For me, the worst episode is "The Counter-clock Incident." It's a totally nonsensical episode in every way. If time ran backward in the other universe, wouldn't their minds run backward too so they'd perceive it as forward? Not to mention the way four unrelated forms of inversion were lumped together even though there's no possible causal relation: temporal inversion (aging backward), functional inversion (controls working in reverse), directional inversion (ships flying backward), and
color inversion (black stars on white space). The whole thing is just so stupid. Although baby Arex is cute.
"The Practical Joker" is also a stupid episode. It makes no sense that a malfunction created by flying through a cosmic cloud could be cured by flying through it
again.

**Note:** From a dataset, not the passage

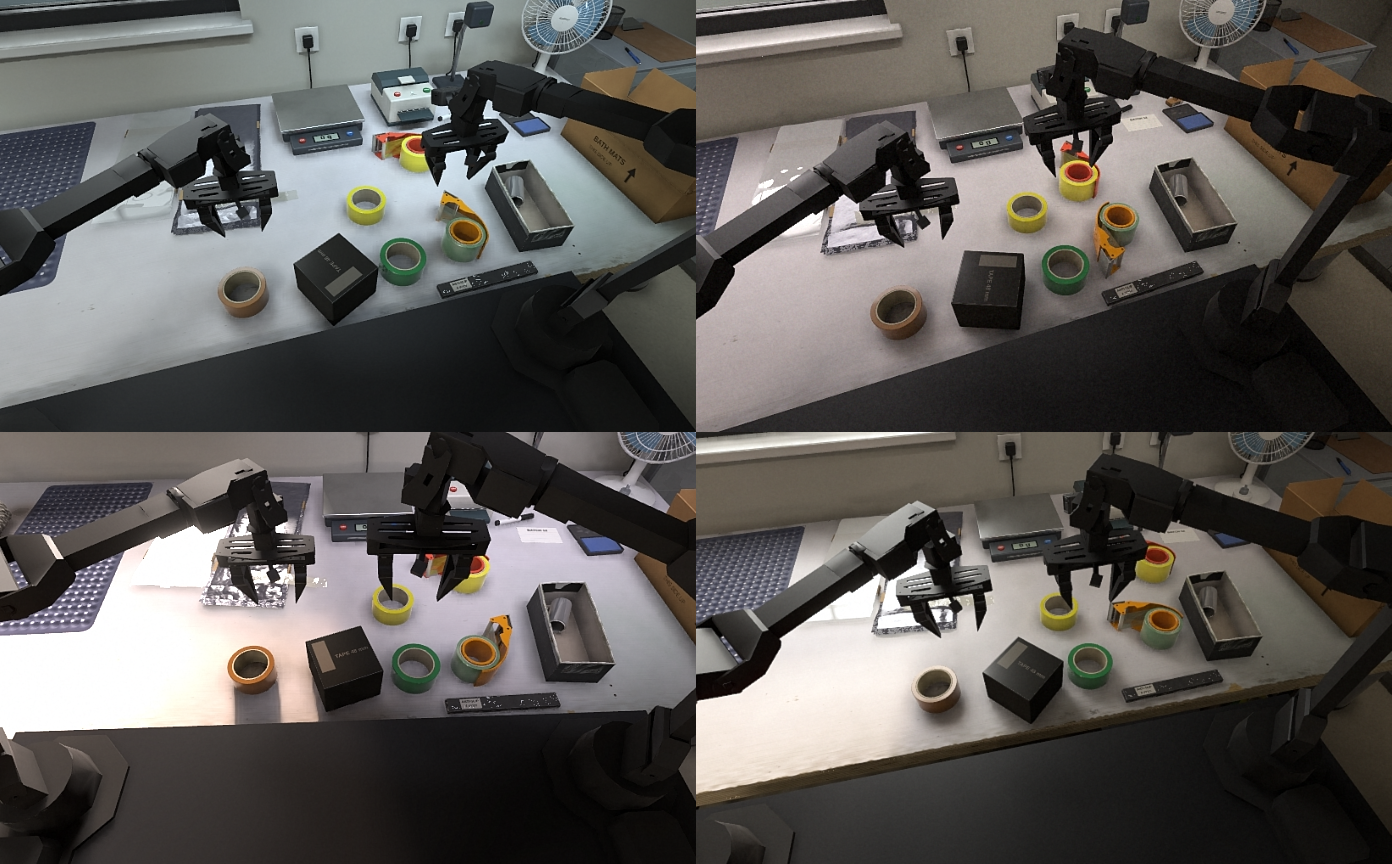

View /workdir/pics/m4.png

That's about as credible as the sitcom cure for amnesia, a second bump on the head. (As a kid, I assumed it was because the ship had flown through in the opposite direction the second time. But the episode doesn't specify, so even that juvenile logic can't explain it.) Worse, though, is that the crewmembers are completely out of character. I can't buy that intelligent adults like them would break up laughing over such simpleminded, juvenile pranks. Not that I don't think they might enjoy a good prank, I just don't think the pranks here rose anywhere near the level of
good pranks, at least not in the mind of anyone older than eight. (And the proto-holodeck doesn't salvage it for me, since it's way too advanced for the period, given that holodecks seemed to be a novelty in TNG.)
It was hard to pick a third choice. I'm not fond of "More Tribbles, More Troubles" because the plot doesn't make sense. Why does the transporter work the second time the stasis beam is used when it was frozen the first time? Also, it makes no sense that Kirk would beam the tribbles over
before issuing his ultimatum. Why blow his leverage like that? I'm also not particularly fond of "Mudd's Women" because its portrayal of Chapel is rather degrading.

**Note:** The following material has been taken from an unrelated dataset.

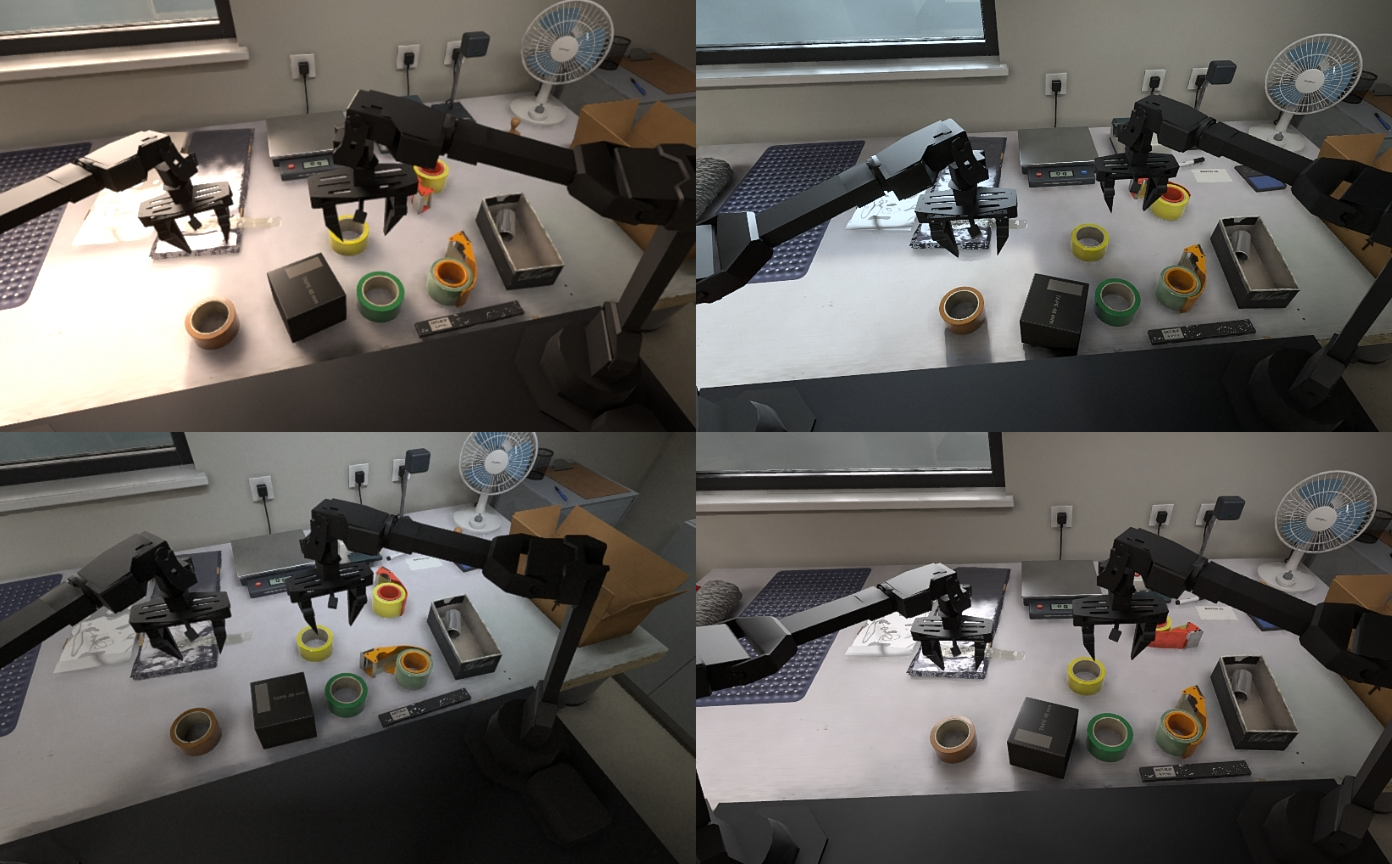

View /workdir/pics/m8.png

But I had to go with "The Magicks of Megas-tu." Not that it's a bad story in itself, but I have serious problems with two of its core concepts, in two very different ways. One is its heavy reliance on the continuous-creation model of cosmology, which has been thoroughly disproven and makes the episode as badly dated as a story about jungles on Venus. The other is its conceit that the Salem witch trials were a response to genuine supernatural phenomena. Those trials were a profound atrocity arising from a culture's pathological fear of feminine power and independence and a few individuals' cruelty toward their neighbors. And any story that sweeps that under the rug by claiming there was real magic behind it... well, it's like Holocaust denial on a smaller scale. It's trivializing a historical tragedy we can't allow ourselves to gloss over. Not to mention that in more general terms, the whole "aliens responsible for our folklore and mythology" trope was already a cliche at the time.
Which is a shame, since aside from those things, there's a lot to like about the episode.
(Actually, I kind of like how we tend to raise our children exposed to less violence (and more boobs) here in western Europe compared to the US.)
You guys are so lucky over there...
Finally, while I also like the TERRATIN episode, something strange and unexplained also happens right at the end, involving just how the city gets up to the Enterprise. It seems it's beamed up by way of a PHASER BEAM? Again, makes no sense.
Wasn't that a tractor beam? Or a visual representation of a transporter beam?